Pre-med

Upset

Hi everyone,

It’s almost the end of the semester! Today’s my last day of lecture, quizzes tomorrow, review the rest of the week, lab finals this week, lecture finals next week, and I’m free for the forseable future!

I can’t wait for summer, my trip to NC for a pre-med thing, and spending more time with my family.

So why is the title of this blog “Upset?” Remember how I applied to two graduate schools a little while ago? I haven’t heard back from either school yet. No phone call, no e-mail, nothing. So I went to check on the status of my application; I have only done it for one school so far, because I have to e-mail admissions from the second school to ask them about it.

Anyway, I go to check and my application is still under review. That’s fine, it will take a little bit of time for me to hear back. Well I kept reading… and my letters of recommendation haven’t been received yet. My heart dropped. My advisor was supposed to send them in at least two weeks ago. It doesn’t take two weeks for letters to arrive… I sent in my transcripts through the mail and they arrived within two days.

I sent my professor an e-mail over the weekend to ask him about it. No response. I’m only slightly freaking out… I didn’t realize how much I DIDN’T want a gap year. I love studying, I love learning, I love the stress… what will I do with a gap year? I have the MCAT to study for, of course, but that won’t help improve my GPA.

So I went through all these worst case scenarios in my head about how I wouldn’t get in anywhere. How if I didn’t improve my GPA I wouldn’t get into med school. Honestly, I’m still really worried about all this… But I never give up. I’m going to digress a little and talk about a speech I gave last week.

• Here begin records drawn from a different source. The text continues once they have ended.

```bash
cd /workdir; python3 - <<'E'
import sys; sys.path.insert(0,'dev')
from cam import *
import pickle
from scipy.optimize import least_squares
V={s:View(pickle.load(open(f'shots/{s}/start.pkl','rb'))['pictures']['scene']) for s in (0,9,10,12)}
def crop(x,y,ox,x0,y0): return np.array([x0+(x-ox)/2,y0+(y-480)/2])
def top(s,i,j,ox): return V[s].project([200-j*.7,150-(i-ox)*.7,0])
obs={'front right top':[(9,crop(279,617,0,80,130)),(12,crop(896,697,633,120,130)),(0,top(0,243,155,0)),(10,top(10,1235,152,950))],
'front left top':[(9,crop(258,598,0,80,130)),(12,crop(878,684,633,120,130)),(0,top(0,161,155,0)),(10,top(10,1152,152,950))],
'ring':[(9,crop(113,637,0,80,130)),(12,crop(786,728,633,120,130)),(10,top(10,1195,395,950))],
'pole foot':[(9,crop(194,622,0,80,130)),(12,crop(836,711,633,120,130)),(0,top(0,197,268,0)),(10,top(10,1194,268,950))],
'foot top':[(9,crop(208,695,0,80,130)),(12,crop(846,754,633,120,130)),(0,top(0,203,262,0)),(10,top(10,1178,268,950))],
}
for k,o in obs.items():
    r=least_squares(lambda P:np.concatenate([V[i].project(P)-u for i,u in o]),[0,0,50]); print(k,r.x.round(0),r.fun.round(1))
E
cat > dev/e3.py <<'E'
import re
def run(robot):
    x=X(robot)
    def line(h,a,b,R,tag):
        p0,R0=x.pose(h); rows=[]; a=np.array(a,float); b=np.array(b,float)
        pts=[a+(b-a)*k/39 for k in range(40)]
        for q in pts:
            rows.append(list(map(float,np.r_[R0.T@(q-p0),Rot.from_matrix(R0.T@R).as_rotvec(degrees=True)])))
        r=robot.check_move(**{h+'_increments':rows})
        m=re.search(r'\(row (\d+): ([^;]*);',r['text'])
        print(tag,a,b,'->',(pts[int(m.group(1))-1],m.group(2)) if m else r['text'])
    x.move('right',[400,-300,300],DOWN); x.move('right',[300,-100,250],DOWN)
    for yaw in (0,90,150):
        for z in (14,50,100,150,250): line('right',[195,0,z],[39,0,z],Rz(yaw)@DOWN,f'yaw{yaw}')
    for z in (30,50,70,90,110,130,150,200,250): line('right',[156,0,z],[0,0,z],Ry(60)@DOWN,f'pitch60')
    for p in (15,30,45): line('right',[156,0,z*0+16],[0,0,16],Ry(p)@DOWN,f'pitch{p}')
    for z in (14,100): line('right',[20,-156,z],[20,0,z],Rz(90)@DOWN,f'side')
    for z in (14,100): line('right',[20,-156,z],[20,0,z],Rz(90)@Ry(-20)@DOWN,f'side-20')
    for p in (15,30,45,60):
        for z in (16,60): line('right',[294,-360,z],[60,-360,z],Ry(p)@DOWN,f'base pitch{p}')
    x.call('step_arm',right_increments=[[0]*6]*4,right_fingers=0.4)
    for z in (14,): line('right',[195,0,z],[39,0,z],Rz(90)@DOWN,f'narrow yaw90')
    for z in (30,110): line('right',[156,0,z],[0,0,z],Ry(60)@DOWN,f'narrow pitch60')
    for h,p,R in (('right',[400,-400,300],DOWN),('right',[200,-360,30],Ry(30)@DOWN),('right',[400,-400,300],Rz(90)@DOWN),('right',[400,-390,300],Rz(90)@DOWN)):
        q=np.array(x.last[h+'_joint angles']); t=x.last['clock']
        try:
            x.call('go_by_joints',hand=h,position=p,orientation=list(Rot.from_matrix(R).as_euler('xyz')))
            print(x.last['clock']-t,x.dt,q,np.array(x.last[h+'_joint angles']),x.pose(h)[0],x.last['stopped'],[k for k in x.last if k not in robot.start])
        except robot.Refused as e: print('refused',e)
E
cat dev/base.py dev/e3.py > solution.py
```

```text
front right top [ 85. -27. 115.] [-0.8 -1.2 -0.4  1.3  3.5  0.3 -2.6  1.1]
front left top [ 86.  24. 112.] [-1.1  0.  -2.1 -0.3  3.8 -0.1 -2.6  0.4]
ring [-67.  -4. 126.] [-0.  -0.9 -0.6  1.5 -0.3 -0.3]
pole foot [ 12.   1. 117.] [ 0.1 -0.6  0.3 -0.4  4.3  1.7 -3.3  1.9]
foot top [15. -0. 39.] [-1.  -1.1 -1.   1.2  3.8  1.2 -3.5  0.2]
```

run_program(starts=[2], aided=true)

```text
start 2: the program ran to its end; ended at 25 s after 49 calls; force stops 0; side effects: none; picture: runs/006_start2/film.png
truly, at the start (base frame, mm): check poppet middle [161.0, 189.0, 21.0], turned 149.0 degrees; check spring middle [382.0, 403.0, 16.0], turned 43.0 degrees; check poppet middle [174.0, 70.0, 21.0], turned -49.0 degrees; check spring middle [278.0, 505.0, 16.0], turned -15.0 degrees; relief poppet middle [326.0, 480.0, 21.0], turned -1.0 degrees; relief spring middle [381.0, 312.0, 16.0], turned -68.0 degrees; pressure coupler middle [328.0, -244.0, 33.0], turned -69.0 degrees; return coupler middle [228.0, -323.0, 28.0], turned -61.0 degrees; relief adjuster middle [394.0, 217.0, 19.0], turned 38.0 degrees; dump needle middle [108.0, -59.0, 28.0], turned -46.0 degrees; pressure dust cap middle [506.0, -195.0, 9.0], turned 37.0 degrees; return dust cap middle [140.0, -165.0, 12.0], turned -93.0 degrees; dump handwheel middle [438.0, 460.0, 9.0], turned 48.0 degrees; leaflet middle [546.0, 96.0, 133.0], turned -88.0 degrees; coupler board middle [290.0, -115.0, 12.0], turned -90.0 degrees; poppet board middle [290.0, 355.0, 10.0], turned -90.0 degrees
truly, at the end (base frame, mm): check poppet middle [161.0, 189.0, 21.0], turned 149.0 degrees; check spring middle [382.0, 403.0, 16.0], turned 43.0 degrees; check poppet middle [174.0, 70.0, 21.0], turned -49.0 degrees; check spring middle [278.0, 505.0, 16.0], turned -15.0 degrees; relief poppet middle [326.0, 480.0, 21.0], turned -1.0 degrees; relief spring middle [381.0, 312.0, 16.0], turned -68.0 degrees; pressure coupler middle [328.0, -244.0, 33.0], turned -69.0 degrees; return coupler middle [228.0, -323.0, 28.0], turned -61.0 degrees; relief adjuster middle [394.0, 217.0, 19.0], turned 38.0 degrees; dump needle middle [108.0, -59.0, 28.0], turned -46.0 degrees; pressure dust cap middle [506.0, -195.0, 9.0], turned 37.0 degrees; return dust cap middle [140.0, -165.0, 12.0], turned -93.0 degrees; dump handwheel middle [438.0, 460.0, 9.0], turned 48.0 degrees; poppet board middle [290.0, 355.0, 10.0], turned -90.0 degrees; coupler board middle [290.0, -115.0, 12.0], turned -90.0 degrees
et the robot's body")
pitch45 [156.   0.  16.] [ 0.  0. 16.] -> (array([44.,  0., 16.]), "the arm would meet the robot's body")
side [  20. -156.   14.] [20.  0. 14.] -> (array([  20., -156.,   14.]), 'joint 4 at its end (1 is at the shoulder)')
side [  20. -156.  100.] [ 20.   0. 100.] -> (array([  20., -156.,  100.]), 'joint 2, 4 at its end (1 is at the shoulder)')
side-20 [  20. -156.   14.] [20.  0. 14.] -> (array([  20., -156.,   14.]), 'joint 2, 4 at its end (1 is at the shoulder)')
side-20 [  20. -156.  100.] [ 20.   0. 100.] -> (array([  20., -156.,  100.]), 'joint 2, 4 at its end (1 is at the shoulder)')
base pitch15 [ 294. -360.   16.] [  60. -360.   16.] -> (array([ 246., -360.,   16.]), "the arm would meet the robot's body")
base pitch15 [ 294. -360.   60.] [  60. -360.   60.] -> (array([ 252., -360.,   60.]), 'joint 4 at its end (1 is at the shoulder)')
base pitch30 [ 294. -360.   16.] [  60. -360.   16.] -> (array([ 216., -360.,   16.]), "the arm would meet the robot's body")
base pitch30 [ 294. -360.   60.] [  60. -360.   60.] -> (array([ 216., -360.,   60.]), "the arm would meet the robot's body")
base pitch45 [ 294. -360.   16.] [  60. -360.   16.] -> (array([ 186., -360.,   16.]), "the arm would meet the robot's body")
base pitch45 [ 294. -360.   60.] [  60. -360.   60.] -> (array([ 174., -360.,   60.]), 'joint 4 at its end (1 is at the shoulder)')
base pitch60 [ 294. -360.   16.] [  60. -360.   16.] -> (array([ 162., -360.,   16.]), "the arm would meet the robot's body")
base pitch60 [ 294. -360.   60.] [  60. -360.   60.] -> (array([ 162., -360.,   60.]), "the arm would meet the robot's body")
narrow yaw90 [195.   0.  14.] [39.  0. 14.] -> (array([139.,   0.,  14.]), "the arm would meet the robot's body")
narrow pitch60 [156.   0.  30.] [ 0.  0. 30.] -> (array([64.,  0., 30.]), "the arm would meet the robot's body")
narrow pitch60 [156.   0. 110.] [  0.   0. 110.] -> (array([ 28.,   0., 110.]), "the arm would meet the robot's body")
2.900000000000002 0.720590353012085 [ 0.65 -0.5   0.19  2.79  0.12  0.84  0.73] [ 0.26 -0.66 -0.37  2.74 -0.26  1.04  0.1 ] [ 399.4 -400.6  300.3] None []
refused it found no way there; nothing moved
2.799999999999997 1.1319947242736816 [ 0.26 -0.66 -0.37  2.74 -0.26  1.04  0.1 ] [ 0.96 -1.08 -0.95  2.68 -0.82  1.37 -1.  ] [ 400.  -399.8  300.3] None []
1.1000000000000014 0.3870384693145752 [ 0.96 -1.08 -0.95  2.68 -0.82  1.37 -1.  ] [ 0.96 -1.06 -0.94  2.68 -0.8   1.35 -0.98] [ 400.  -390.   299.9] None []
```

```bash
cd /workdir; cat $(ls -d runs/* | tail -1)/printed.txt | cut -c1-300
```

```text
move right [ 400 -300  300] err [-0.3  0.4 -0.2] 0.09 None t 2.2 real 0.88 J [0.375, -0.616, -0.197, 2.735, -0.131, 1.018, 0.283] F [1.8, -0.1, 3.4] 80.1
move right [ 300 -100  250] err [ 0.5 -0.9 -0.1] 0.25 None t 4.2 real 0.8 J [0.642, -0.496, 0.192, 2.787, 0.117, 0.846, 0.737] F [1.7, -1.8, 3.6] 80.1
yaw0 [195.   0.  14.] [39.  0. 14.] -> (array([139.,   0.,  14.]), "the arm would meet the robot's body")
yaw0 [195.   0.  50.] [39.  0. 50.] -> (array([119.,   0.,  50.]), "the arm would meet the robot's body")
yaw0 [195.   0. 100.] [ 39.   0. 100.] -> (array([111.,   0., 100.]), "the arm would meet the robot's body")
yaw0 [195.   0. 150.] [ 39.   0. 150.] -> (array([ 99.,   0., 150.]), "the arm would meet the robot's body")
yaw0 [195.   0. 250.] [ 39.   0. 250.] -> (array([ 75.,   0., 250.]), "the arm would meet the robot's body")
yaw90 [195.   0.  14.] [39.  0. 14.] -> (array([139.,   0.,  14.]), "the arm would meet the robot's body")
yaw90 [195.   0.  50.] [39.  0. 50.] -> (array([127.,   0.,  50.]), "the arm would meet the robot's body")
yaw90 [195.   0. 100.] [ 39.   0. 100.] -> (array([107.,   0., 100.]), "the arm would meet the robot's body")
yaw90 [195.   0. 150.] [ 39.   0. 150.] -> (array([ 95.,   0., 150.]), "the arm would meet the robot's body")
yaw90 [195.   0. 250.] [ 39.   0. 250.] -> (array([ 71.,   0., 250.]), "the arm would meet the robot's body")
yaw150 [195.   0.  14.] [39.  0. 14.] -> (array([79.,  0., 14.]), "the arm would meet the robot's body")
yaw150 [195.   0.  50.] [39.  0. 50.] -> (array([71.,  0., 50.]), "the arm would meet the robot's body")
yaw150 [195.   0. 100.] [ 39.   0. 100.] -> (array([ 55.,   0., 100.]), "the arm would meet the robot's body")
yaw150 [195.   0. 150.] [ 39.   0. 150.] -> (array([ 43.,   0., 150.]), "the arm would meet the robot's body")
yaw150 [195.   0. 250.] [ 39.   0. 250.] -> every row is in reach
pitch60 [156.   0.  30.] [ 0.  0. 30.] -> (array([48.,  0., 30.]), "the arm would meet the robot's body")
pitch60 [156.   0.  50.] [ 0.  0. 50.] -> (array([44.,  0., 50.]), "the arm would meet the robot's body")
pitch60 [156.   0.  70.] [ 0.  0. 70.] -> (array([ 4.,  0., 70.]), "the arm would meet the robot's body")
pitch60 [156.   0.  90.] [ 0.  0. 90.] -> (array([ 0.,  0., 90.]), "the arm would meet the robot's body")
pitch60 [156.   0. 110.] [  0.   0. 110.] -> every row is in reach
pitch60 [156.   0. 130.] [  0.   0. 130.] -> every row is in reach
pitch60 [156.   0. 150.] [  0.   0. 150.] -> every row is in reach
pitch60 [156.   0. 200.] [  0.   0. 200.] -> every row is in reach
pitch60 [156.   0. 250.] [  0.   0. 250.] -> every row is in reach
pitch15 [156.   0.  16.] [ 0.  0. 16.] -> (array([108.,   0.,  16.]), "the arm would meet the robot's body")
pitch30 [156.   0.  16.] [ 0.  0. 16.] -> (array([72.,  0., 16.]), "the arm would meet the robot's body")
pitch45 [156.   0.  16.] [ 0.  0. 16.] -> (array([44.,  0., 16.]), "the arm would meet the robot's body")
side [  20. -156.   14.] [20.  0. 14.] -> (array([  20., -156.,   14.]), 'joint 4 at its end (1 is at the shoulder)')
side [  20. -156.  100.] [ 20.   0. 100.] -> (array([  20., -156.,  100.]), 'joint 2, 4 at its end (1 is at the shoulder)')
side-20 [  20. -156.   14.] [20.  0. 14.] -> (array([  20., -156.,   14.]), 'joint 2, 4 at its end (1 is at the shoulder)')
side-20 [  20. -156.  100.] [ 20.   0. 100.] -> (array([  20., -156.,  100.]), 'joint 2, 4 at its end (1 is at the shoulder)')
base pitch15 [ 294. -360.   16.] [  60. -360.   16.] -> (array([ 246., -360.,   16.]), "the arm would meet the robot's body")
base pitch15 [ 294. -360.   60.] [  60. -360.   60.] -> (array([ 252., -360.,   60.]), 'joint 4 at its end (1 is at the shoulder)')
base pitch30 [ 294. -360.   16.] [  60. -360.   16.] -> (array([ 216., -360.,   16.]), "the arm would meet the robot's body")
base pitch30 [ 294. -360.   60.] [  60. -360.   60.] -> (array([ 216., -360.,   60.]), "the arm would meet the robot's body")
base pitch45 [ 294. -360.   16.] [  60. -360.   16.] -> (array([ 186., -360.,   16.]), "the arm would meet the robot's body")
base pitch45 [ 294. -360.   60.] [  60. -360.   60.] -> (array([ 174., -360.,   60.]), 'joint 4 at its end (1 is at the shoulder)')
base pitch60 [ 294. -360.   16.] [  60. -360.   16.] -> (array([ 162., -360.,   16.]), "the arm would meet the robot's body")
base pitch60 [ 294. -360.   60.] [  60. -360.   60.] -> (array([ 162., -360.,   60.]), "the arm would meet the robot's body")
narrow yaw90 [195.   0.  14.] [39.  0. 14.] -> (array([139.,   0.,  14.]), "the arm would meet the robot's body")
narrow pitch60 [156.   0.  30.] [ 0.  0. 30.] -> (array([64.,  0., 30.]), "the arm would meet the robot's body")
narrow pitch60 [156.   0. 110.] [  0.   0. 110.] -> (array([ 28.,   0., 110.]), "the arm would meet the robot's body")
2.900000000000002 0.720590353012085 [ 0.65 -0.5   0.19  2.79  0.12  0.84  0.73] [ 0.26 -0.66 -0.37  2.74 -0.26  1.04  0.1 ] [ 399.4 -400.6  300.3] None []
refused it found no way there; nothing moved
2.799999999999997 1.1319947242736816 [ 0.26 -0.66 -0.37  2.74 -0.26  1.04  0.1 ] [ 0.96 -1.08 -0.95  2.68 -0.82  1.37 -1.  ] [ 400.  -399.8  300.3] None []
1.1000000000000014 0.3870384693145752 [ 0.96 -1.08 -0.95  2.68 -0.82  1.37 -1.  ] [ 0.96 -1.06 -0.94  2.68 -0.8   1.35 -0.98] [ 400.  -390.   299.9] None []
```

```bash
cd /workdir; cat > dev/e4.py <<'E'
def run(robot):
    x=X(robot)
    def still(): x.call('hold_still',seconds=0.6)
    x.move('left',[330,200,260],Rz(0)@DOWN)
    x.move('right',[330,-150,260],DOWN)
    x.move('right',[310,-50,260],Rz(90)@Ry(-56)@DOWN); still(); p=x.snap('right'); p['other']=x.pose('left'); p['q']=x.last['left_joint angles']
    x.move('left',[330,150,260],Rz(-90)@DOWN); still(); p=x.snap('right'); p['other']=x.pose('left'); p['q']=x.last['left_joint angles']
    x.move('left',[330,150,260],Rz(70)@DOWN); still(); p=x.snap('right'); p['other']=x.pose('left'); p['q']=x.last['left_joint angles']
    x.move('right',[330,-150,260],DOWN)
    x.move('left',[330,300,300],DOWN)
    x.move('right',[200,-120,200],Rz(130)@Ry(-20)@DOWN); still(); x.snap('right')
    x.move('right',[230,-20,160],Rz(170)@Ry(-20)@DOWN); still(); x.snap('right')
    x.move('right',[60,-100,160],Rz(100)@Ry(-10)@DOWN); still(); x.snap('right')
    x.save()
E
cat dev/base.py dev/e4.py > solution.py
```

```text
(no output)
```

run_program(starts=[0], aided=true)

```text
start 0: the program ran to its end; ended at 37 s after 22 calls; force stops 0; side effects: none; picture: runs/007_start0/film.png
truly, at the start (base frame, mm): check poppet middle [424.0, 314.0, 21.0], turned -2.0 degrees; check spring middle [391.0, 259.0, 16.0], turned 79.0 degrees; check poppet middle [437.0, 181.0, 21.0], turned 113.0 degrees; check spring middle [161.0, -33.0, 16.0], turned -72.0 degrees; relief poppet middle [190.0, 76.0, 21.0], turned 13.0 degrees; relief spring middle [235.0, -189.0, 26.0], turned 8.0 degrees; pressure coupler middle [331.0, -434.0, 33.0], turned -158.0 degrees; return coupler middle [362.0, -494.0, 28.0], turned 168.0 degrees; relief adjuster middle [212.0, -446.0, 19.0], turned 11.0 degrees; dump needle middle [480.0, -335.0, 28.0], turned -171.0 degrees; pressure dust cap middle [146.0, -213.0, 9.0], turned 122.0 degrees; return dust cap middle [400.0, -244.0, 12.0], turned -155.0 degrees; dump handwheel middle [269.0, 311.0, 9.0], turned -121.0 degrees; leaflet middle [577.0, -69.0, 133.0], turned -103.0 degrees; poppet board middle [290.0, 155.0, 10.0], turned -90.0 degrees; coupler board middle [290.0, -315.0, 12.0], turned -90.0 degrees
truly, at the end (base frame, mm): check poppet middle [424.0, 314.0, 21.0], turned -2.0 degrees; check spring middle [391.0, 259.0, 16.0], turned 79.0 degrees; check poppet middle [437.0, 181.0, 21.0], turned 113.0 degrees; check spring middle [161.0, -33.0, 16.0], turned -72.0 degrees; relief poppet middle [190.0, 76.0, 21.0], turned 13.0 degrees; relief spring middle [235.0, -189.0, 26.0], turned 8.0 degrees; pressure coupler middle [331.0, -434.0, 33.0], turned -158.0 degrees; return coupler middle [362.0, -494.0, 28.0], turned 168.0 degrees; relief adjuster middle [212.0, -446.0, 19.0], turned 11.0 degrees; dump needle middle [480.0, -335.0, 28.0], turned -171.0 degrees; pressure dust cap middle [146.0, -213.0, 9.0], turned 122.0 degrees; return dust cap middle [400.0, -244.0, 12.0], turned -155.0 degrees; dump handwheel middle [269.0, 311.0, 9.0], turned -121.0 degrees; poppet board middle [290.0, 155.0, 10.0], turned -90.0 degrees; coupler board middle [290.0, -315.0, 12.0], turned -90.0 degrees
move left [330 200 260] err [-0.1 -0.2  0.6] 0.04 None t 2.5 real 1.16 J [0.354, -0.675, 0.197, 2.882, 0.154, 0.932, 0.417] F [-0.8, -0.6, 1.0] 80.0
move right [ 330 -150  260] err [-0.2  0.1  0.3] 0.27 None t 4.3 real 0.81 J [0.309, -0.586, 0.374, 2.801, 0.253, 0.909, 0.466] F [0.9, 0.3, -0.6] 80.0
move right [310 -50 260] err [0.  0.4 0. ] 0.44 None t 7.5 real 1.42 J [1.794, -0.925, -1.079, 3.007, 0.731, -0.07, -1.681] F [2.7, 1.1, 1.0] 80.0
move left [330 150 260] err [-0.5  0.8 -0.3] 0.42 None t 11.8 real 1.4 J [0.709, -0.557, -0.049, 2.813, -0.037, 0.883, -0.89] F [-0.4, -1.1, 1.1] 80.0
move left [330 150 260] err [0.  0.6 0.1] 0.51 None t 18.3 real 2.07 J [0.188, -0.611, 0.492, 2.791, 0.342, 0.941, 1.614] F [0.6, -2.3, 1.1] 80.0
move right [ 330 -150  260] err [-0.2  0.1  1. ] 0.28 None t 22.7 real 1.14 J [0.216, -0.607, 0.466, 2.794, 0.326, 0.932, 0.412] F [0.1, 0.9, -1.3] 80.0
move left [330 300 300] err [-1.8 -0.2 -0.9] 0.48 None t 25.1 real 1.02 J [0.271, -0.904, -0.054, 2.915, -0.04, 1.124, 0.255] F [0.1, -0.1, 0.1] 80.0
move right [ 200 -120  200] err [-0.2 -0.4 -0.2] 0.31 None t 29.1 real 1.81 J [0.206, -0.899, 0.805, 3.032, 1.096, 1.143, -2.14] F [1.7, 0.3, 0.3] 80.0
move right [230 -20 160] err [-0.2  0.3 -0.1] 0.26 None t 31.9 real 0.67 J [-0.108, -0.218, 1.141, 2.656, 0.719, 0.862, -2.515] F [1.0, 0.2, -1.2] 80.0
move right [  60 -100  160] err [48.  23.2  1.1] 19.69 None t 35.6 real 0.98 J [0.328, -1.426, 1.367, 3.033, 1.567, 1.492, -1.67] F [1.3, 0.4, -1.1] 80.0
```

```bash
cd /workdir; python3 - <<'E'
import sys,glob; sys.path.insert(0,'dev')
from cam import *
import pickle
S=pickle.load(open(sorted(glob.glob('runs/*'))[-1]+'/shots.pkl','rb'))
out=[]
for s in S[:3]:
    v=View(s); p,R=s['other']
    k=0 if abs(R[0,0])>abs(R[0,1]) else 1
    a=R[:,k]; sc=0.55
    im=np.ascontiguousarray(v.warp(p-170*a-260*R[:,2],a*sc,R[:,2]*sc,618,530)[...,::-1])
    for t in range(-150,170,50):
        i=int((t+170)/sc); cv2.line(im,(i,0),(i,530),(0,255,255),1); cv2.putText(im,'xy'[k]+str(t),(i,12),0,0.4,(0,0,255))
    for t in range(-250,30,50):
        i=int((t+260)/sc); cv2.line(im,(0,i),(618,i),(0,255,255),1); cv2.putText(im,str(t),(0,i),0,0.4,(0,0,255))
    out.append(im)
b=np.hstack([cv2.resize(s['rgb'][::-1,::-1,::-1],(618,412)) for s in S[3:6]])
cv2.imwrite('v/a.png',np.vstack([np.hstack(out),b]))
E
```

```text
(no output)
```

It was for this project called Mi Verdad, or My Truth. It was about the struggles/stories of Latino college students. I was lucky enough to be able to participate, and I learned a lot about my culture and myself. My theme was “Hard work,” because it’s taken a lot of it to come back from my low GPA and do relatively well in my classes. I might post my speech after finals so you can have a better idea of what I’m talking about. Anyway, I told the audience that you can do anything you set your mind to, that all you need is to put in the work and it will pay off. So how could I give a sort of inspirational speech and then not take in my own advice?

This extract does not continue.